# Prove that $a_1+\frac{a_2^2}{a_1+a_2}+\frac{a_3^2}{a_1+a_2+a_3}>b_1+\frac{b_2^2}{b_1+b_2}+\frac{b_3^2}{b_1+b_2+b_3}.$

Suppose $a_1>a_2>a_3>0$ and $b_1>b_2>b_3>0$ and $a_1>b_1,a_2>b_2,a_3>b_3$.

I want to prove that

$$a_1+\frac{a_2^2}{a_1+a_2}+\frac{a_3^2}{a_1+a_2+a_3}>b_1+\frac{b_2^2}{b_1+b_2}+\frac{b_3^2}{b_1+b_2+b_3}.$$

It doesn't appear to fit nicely with any standard inequality. A brute force simplification doesn't seem to work either. Has anyone seen a clean approach to a problem like this that might work?

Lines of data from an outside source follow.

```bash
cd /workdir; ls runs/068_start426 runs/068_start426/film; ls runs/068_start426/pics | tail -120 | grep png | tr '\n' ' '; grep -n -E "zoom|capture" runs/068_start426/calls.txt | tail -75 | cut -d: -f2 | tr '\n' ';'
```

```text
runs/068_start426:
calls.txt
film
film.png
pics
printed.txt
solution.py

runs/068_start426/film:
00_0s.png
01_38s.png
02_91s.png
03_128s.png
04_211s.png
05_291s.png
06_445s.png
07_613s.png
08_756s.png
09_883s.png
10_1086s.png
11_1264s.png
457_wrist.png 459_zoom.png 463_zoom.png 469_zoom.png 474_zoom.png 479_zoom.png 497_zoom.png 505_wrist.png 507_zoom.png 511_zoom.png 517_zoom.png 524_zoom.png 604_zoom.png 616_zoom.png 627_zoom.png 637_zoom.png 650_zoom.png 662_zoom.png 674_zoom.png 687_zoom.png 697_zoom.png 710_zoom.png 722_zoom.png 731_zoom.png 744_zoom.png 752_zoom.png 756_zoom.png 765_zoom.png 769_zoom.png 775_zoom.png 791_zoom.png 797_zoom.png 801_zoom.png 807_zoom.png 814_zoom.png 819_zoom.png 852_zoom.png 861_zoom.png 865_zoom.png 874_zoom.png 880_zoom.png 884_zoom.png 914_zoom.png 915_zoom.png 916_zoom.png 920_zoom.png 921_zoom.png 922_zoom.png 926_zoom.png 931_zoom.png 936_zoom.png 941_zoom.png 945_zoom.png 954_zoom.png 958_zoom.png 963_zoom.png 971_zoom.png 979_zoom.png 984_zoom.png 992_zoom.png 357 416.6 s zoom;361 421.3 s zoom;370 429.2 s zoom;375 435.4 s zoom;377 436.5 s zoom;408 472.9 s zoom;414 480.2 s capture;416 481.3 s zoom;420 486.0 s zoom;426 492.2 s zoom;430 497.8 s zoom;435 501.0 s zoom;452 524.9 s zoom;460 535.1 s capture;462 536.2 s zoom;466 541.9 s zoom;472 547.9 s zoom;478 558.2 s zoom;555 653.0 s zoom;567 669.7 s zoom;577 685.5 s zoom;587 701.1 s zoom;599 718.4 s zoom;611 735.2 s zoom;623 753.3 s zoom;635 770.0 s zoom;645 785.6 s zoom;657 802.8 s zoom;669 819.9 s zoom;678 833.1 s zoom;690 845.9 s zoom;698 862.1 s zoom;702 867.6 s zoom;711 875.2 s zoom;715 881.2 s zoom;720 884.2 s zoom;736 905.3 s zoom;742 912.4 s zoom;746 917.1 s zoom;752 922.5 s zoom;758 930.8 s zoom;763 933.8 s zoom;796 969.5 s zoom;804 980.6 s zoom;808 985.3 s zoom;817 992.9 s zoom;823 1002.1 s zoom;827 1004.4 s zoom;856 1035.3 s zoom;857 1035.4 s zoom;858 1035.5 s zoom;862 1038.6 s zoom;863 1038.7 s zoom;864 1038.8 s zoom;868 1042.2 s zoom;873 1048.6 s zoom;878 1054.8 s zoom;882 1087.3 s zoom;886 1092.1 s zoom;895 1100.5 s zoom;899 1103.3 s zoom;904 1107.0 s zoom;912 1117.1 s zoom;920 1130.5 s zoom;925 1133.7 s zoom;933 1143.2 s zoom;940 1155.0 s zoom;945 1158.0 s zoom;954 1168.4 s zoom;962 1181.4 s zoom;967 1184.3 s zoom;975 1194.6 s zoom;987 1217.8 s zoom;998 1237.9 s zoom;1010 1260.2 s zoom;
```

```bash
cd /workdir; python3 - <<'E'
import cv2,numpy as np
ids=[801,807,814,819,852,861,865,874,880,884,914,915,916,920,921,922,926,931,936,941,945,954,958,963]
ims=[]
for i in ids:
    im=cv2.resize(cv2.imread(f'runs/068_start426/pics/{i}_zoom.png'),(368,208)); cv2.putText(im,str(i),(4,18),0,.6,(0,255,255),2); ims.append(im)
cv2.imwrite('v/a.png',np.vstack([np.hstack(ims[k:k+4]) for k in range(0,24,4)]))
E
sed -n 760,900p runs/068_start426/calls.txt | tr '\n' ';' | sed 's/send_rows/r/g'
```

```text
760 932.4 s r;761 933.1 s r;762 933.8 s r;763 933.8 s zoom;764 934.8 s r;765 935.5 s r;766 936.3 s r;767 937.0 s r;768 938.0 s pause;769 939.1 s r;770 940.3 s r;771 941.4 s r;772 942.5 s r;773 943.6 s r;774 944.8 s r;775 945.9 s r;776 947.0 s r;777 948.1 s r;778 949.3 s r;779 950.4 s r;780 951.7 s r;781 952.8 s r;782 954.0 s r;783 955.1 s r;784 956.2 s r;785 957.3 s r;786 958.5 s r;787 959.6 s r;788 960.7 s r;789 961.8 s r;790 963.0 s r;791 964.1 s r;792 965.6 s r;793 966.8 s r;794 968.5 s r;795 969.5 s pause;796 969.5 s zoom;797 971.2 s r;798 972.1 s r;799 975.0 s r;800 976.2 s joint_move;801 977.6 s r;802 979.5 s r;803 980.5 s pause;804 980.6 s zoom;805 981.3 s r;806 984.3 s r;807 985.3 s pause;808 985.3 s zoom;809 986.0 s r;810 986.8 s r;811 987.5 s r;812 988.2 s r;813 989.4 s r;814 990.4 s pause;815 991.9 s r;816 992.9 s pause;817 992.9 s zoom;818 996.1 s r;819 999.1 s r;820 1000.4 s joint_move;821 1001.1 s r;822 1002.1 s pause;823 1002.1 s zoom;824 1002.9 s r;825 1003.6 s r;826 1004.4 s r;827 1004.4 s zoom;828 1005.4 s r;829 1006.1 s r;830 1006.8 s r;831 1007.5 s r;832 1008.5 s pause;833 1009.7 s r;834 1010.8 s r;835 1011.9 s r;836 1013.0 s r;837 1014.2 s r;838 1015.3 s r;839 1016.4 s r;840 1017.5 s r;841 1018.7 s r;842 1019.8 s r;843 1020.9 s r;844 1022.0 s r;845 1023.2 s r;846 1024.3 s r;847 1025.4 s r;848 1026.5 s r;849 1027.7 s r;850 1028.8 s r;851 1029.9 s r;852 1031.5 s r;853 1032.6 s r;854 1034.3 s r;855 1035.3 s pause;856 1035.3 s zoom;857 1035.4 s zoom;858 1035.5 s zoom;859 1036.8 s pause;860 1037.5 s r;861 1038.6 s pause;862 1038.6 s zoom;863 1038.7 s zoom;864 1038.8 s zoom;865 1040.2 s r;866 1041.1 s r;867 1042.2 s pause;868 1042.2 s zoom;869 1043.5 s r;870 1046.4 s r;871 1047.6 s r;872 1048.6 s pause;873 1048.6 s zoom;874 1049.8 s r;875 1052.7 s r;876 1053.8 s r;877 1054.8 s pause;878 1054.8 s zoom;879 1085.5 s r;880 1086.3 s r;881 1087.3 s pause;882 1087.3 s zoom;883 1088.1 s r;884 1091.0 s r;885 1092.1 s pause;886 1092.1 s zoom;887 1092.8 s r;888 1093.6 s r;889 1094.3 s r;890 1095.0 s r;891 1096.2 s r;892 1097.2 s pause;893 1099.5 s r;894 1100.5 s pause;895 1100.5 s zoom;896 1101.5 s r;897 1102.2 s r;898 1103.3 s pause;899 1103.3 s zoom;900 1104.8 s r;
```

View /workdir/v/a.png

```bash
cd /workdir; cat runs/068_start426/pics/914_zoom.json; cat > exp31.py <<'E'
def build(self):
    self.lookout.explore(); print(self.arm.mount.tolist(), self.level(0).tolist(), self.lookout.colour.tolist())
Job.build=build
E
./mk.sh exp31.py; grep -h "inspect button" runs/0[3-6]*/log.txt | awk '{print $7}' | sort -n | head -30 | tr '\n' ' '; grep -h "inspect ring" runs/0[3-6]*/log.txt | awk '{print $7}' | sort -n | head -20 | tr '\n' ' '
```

• The function $\dfrac{x^2}{c+x}$ is increasing for $c>0$, so you can assume that $b_3=a_3$ - I know that $b_3<a_3$, but you can prove things with $\geq$ and later look at when equality happens. Jun 13 '16 at 15:42
• That is, I am suggesting the path: $f(a_1,a_2,a_3) \geq f(a_1,a_2,b_3) \geq f(a_1,b_2,b_3) \geq f(b_1,b_2,b_3)$ since this is both necessary and sufficient (assuming $a_1 \geq b_1$ etc and later make the inequalities strict.) In the previous comment, I point out that the first inequality is true. Jun 13 '16 at 15:55

Let $f(a,b,c)=a+\dfrac{b^2}{a+b}+\dfrac{c^2}{a+b+c}$.

Suppose $a_1 \geq a_2 \geq a_3$ and $b_1 \geq b_2 \geq b_3$ and $a_1 \geq b_1,a_2 \geq b_2,a_3 \geq b_3$.

I prove $f(a_1,a_2,a_3) \geq f(a_1,a_2,b_3) \geq f(a_1,b_2,b_3) \geq f(b_1,b_2,b_3)$.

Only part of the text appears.